“Charisma is a sparkle in people that money can’t buy. It’s an invisible energy with visible effects.” — Marianne Williamson
Is charisma something you are born with or something you can learn?
I am asked this question by leaders and salespeople quite often.
Charisma is a combination of confidence and people skills and a very special and overlooked ingredient.
I have a friend named Kenton Worthington who is a successful entrepreneur and the prototype for charisma. He’s positive, confident and great with people.
However beyond all those fine qualities, he is genuinely focused on other people. That, I’ve decided, is what sets him apart. It’s what gives him that elusive quality of charisma. When you have a conversation with Kenton it’s about you, not about him. He asks questions. He shows real excitement over your successes and concern over your challenges. He finds ways to genuinely compliment whomever he’s talking to and engages in a way that makes the other person feel better about themselves. So to answer my wife’s question, “What is the secret of charisma?” It’s a mix of ingredients – optimism, energy, confidence – but more than anything else, it’s based on outward rather than inward thinking. That’s Kenton’s secret — and, I’m convinced, the secret of other charismatic people — and it’s really no secret at all.

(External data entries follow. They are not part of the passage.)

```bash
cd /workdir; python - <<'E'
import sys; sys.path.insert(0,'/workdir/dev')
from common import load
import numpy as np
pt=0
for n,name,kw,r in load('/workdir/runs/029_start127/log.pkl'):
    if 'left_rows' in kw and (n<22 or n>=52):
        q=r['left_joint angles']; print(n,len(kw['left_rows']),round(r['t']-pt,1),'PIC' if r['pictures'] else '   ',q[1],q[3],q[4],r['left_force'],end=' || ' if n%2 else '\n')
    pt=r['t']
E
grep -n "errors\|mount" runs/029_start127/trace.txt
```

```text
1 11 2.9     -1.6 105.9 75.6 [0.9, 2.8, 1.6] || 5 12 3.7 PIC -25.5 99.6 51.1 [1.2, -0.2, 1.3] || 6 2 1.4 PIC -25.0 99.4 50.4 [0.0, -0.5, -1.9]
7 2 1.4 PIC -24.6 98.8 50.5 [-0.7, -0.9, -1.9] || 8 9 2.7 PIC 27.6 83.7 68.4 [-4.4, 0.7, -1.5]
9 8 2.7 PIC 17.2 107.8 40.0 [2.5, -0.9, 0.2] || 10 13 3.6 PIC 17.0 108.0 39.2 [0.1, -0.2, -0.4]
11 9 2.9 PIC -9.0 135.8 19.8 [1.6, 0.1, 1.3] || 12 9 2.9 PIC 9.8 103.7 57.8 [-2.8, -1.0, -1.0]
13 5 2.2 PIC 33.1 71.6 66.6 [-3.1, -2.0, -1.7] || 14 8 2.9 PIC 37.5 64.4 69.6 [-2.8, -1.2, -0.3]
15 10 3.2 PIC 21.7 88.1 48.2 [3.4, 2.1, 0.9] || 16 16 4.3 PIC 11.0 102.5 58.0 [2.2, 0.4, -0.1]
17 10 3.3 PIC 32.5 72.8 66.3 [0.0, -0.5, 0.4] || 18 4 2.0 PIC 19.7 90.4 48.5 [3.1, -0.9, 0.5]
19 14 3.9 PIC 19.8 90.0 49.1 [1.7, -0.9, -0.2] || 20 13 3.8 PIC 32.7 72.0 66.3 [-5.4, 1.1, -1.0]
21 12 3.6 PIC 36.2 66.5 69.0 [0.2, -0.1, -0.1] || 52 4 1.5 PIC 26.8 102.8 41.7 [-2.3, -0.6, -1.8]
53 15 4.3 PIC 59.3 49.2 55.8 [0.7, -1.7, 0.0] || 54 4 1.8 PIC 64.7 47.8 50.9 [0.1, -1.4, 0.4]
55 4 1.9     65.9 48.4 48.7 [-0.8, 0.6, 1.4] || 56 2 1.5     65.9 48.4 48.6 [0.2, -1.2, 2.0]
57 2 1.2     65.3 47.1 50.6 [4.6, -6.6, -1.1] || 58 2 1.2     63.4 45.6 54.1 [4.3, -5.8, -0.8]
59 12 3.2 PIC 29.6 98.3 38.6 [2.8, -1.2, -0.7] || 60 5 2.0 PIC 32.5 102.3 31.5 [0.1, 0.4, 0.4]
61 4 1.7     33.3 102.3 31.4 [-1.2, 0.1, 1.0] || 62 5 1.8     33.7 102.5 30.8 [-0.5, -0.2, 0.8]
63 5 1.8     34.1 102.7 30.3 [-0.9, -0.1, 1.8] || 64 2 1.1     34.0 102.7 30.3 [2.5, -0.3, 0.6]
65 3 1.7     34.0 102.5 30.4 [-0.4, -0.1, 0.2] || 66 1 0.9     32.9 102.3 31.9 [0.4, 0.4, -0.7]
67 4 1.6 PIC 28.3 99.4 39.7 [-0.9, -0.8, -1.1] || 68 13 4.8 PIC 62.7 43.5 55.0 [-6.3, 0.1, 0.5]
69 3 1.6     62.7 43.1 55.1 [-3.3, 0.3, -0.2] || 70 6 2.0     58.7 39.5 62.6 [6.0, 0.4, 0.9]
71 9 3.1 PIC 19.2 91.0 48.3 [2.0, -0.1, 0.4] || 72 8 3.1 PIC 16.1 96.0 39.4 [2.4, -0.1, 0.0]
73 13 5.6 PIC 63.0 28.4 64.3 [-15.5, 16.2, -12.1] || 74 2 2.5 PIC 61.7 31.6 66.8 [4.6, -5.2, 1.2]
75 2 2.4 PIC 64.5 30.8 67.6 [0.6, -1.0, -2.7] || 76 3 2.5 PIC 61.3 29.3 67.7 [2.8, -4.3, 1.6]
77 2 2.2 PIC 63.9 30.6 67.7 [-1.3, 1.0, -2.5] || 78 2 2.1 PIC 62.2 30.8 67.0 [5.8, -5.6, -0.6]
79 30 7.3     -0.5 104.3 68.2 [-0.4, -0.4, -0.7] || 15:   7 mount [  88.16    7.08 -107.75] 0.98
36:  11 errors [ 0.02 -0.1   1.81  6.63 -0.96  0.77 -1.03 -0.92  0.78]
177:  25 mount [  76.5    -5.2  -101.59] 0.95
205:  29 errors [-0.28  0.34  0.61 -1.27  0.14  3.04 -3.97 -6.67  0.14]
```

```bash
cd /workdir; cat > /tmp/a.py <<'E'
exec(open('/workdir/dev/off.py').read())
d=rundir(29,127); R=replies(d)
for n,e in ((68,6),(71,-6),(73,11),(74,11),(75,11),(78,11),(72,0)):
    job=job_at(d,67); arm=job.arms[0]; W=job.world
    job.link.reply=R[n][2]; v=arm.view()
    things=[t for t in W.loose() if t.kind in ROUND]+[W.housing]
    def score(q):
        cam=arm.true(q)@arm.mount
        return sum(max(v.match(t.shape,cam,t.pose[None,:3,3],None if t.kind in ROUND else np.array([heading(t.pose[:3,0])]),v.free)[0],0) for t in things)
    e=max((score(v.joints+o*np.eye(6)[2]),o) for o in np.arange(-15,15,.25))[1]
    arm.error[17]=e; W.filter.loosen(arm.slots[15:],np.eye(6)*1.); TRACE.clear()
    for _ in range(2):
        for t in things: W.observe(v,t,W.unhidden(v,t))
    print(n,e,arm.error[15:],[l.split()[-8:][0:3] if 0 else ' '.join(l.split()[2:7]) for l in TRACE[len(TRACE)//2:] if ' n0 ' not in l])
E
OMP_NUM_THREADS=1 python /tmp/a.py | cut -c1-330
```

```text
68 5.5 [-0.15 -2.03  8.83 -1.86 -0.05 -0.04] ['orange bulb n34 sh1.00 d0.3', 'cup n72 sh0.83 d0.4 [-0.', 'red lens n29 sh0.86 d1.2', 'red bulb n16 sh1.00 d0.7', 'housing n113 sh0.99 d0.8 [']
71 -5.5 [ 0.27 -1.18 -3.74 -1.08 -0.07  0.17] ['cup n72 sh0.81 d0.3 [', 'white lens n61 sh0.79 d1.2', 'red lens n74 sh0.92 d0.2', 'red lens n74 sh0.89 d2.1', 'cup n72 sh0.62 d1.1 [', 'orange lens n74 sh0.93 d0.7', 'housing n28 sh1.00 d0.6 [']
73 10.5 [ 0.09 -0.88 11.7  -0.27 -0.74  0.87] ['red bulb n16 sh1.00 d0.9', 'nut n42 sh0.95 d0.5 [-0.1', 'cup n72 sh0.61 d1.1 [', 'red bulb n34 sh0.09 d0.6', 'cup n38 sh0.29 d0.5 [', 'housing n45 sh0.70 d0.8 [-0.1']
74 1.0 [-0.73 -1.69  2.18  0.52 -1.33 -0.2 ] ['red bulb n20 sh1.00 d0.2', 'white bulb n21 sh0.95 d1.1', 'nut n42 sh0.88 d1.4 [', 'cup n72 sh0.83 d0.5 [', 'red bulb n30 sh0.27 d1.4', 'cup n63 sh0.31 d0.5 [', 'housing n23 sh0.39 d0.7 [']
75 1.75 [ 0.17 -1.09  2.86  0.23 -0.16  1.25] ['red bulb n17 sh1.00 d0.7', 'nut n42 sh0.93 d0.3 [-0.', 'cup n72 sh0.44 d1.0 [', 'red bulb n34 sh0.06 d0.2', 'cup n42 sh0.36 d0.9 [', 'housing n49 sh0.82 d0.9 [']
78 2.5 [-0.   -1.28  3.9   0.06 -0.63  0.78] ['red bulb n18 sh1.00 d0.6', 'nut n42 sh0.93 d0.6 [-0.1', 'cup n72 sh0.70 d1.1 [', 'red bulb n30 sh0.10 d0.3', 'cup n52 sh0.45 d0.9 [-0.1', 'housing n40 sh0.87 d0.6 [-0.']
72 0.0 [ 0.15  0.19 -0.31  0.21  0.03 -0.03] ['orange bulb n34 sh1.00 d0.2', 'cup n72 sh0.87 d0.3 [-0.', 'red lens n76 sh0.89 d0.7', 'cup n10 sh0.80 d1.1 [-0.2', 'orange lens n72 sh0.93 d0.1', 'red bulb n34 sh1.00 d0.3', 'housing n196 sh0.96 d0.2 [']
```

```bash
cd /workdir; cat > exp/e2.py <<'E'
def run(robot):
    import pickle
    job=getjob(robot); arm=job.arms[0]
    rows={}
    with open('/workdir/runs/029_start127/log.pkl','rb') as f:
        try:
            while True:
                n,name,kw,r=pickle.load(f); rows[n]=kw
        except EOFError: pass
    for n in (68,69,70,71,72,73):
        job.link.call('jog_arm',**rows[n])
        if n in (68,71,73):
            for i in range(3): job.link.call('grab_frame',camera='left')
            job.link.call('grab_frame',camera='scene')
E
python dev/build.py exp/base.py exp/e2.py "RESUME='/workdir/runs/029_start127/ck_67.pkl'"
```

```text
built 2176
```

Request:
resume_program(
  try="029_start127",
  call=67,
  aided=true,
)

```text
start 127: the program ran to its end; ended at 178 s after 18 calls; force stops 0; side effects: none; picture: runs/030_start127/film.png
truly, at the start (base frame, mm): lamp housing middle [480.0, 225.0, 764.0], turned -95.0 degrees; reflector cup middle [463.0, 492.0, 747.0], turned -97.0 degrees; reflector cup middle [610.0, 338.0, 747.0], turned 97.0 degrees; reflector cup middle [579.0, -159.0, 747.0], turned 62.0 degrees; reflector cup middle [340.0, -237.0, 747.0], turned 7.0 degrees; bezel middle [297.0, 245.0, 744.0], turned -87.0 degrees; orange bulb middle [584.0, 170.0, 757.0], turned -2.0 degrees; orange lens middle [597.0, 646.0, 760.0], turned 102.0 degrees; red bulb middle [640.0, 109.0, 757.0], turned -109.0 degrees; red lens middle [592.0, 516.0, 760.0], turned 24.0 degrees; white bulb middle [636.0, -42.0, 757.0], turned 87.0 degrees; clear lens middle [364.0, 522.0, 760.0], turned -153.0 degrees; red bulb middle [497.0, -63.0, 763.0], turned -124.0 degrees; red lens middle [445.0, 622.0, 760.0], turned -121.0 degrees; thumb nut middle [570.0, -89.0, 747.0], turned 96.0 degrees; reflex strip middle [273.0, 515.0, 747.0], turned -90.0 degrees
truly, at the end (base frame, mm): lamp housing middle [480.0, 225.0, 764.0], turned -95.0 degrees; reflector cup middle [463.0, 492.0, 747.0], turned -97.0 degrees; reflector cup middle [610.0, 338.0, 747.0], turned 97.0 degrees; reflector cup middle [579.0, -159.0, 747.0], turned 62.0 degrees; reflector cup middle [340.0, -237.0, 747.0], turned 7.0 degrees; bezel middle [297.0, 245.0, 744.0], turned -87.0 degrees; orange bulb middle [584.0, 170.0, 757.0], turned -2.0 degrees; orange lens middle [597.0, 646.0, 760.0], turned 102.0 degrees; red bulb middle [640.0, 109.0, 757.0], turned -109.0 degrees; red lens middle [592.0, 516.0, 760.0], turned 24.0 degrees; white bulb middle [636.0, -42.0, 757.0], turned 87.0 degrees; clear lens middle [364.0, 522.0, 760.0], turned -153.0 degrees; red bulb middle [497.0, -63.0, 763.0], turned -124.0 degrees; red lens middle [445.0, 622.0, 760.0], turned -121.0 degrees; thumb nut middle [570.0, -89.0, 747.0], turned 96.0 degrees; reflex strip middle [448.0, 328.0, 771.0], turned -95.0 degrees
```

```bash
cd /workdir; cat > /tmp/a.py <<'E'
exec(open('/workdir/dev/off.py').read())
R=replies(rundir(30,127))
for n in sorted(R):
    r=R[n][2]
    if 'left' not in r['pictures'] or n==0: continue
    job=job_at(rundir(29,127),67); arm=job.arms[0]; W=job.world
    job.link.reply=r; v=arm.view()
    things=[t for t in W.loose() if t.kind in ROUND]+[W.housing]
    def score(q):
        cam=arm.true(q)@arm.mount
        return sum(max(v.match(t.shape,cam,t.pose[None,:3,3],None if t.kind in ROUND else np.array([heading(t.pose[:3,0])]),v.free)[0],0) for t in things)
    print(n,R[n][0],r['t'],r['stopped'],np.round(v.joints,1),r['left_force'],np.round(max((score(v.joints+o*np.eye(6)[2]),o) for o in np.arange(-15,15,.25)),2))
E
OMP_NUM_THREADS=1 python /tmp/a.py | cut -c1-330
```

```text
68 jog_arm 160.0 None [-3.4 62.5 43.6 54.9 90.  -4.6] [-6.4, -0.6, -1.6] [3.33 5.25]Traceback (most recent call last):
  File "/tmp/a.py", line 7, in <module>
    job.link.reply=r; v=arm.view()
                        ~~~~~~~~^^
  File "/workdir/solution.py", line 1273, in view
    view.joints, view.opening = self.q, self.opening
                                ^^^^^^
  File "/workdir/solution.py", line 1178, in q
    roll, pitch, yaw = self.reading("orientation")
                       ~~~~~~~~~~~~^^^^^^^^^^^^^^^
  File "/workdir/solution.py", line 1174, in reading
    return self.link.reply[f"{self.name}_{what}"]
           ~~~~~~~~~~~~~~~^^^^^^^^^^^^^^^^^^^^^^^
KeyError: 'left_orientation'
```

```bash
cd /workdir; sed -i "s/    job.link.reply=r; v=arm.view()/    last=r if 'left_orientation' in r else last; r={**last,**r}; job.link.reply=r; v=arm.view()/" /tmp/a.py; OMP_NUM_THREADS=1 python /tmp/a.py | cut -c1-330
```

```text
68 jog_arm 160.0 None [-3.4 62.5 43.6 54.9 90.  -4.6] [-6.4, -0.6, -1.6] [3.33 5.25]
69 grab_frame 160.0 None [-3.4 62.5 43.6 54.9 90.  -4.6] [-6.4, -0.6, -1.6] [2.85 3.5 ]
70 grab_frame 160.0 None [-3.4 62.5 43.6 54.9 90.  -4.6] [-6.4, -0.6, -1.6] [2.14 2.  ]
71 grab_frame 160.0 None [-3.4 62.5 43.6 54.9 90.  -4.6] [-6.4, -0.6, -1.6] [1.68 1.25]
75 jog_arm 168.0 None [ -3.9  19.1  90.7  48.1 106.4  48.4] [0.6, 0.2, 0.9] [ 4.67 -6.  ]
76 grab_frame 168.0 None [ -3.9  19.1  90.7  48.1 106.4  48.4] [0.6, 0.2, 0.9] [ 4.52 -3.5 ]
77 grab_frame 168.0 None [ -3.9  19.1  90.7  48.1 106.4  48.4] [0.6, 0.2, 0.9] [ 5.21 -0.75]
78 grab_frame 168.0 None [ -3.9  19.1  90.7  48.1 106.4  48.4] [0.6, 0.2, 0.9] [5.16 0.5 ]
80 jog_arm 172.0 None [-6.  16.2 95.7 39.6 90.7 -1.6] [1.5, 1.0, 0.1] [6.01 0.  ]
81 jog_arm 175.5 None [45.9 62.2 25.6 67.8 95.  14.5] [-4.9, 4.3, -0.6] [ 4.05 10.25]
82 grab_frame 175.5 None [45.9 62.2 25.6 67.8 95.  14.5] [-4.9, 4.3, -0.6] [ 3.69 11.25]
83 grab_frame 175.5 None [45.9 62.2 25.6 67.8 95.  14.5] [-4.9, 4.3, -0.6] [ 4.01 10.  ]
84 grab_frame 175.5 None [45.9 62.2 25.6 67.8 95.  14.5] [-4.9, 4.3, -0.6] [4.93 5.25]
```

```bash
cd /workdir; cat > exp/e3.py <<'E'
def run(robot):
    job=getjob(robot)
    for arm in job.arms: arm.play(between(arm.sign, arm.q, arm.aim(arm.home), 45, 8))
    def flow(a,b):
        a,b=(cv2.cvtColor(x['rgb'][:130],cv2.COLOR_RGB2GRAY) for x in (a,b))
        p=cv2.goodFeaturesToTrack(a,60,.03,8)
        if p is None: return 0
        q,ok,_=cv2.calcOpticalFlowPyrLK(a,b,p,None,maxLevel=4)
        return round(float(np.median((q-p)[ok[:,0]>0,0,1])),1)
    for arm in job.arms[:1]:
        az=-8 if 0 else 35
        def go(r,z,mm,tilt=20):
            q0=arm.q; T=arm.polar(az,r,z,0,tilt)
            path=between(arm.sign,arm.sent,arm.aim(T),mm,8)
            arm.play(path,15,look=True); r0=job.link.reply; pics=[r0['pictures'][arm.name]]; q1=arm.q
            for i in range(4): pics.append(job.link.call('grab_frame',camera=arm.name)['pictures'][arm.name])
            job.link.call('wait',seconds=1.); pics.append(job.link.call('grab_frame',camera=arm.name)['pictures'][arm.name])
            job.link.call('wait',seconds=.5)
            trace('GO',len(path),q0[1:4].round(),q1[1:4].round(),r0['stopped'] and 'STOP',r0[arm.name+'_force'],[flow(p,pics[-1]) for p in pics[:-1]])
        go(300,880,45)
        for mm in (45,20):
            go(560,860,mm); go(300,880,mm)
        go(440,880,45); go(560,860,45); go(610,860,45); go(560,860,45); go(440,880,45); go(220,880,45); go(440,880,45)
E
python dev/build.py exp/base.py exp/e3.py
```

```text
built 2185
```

Here are a few thoughts from others regarding charisma:
It was civil rights activist Cornel West who said, “Humility means two things. One, a capacity for self-criticism … The second feature is allowing others to shine, affirming others, empowering and enabling others. Those who lack humility are dogmatic and egotistical. That masks a deep sense of insecurity. They feel the success of others is at the expense of their own fame and glory.”
“If you would win a man to your cause, said Abraham Lincoln, “first convince him that you are his sincere friend.”
“Some singers want the audience to love them. I love the audience,” said the wildly popular tenor Luciano Pavarotti.
Charisma is the ability to make people feel better about them for having been with you. It’s being more outwardly focused on others, their needs and their interests, rather than focusing on yourself.
Ask yourself these questions: How do I make people feel after they have met me? Do they feel inspired and listened to? How are you focusing your attention (inward or outward)? Does their body language portray them as receptive? Are you really listening to what the other person is saying rather than talking about yourself? The answers to these questions are qualities of a partner leader and partnership is the new leadership. Whether the relationship is within your own company or with your clients and customers, we all need to be a little more like Kenton – a little more charismatic.